転職を決意しても、実際にはどこから手を付けていいか分からない……。そんな転職初心者のために、選考段階から内定、退職、入社に至るまで、転職の各局面の重要なポイントを解説する。ここだけは押さえて転職を成功させよう

 今回は、実際に求人企業へ応募する際の「応募マナー」に焦点を絞りました。企業へ直接応募する場合、人材紹介会社経由で応募する場合について、知っておくべき応募のマナーについてお話ししたいと思います。

企業へ直接応募:イージーミスなく丁寧かつ正確に

 企業へ直接応募する場合、手段は大まかに3つに分類できます。

  1. 企業のサイトや転職サイトのフォームから応募
  2. メールで応募
  3. 郵送で応募

それぞれについていくつか注意点を述べたいと思います。

 1.企業のサイトや転職サイトの応募フォームを使う場合

 定型フォームに応募者が必要事項を記入して送信するタイプです。希望職種、職務経歴、連絡先などの応募者の情報に加えて、志望動機や自己PRなどを記入します。履歴書と職務経歴書を合わせて簡潔にしたものと考えればよいでしょう。

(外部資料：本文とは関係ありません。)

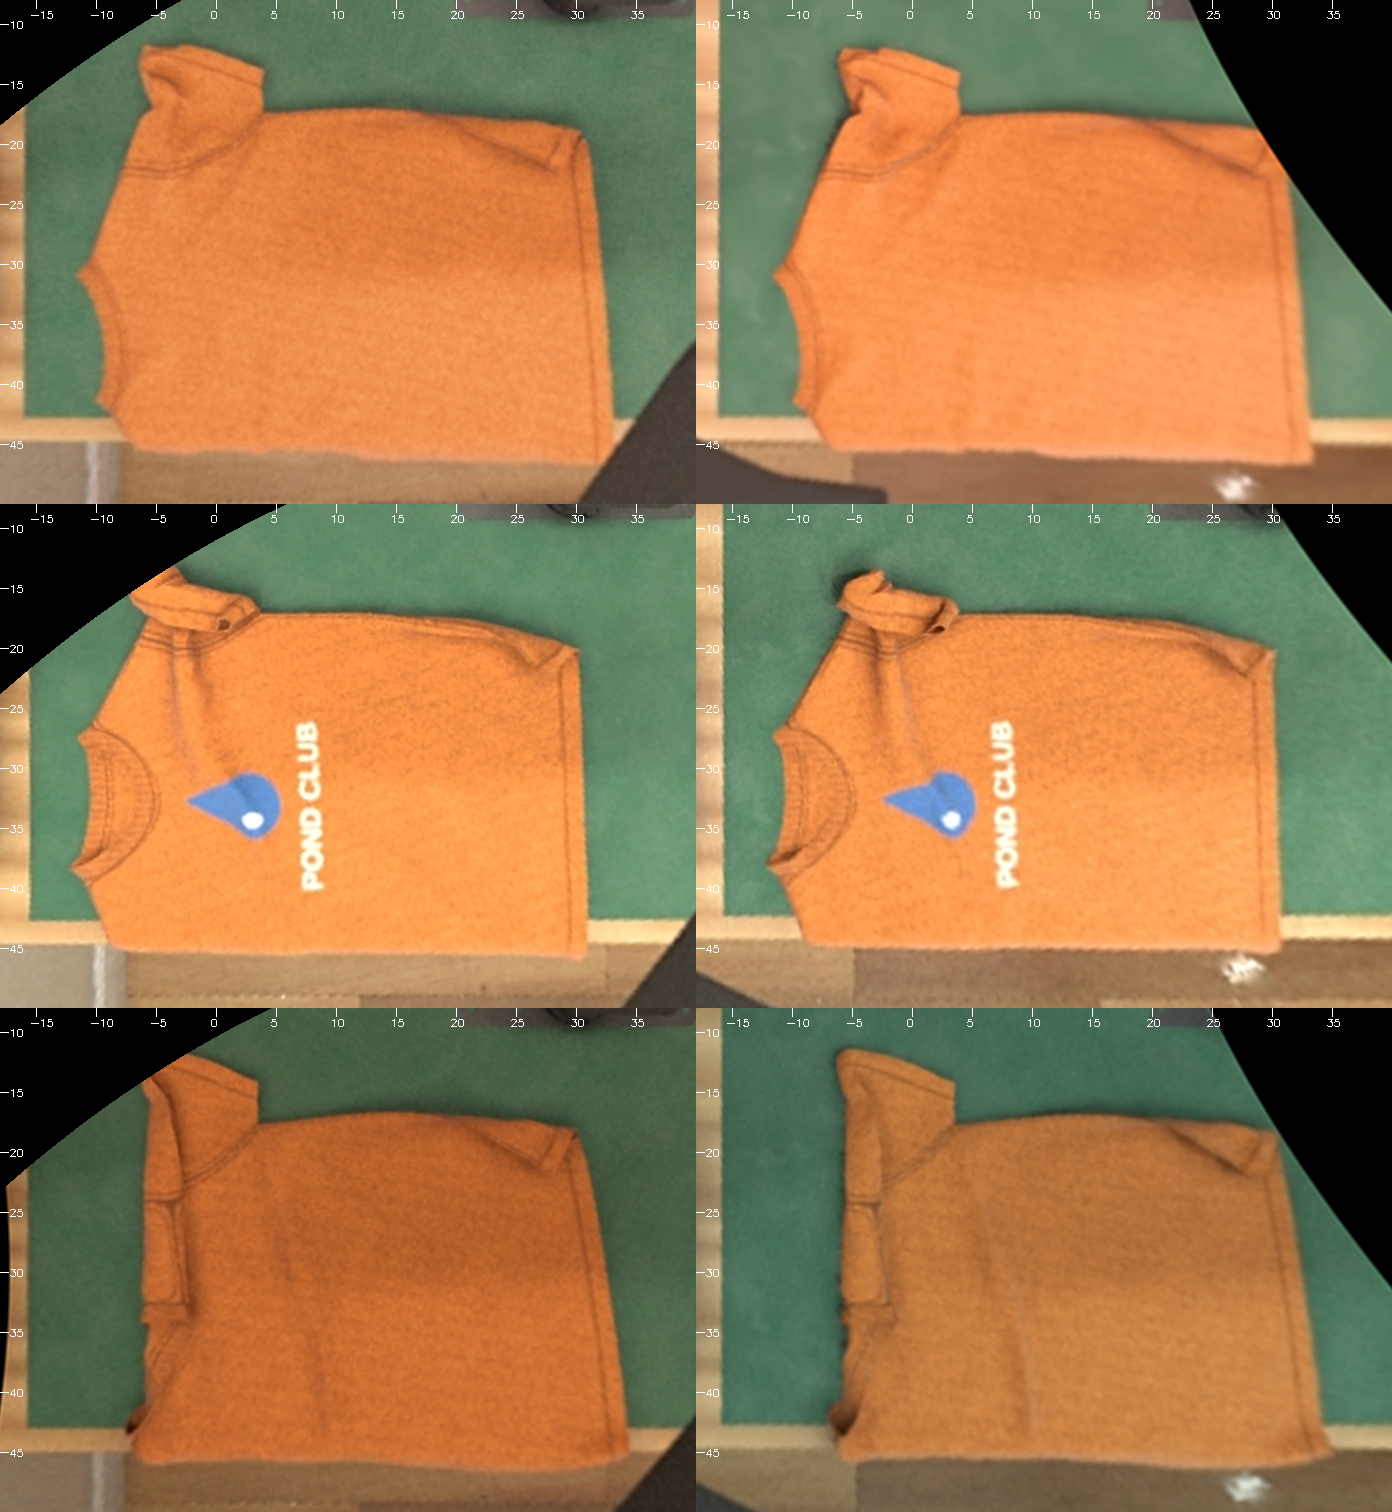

 ここでの注意点は、的確な内容で、不備のないようにすることです。自己PR部分では、得意とするスキルとその経験について、読みやすく、簡潔にまとめた文章にすることも大切です。

 応募フォームは記入項目が分かれているため、それに従って記入すればいいのですが、必要事項を記入するだけでは応募者独自のPRにはなりません。自己PR欄など、自由に書き込みができる項目については、最大限に活用しましょう。

 企業側も特に任意記入欄に注目しています。無駄なく簡潔に、かつ自分の思いが伝わるよう、文章を工夫しましょう。

 2.メールで応募する場合

 応募フォームと異なり、自ら必要項目を選択のうえ、見やすく分かりやすい構成と文章にする必要があります。

 件名は、すぐに応募メールと分かるものであることが大切です。企業より件名の指定がある場合はそれに従い、指定のない場合は「○○誌○月○日掲載のSE職に応募いたします」のように、求人を知った媒体と応募職種を書くなど、応募の趣旨が一目で伝わるようにしましょう。

 本文には、基本的には初めに名前や性別、生年月日などの個人データをまとめて記載し、その後で簡単な職務経歴を書くと分かりやすいでしょう。ただ、履歴書や職務経歴書を添付する場合がほとんどですので、文章はあまり長くせず、ポイントを押さえた形にすることが望ましいです。そしてメールには必ず希望職種と志望理由を記載し、なぜメールを送っているのかを簡潔かつ分かりやすく伝えるとともに、応募の熱意をアピールしてください。

 3.郵送で応募する場合

 昨今はメールが普及していますが、企業によっては職務経歴書や履歴書の郵送で応募を受け付けるところもあります。郵送マナーは社会人の一般常識です。イージーなミスをして書類選考で落とされないようにしてください。企業の求める提出書類に漏れがないよう確認のうえ、特に指定がなくても自己PR文書を添えると、熱意が伝わり好印象です。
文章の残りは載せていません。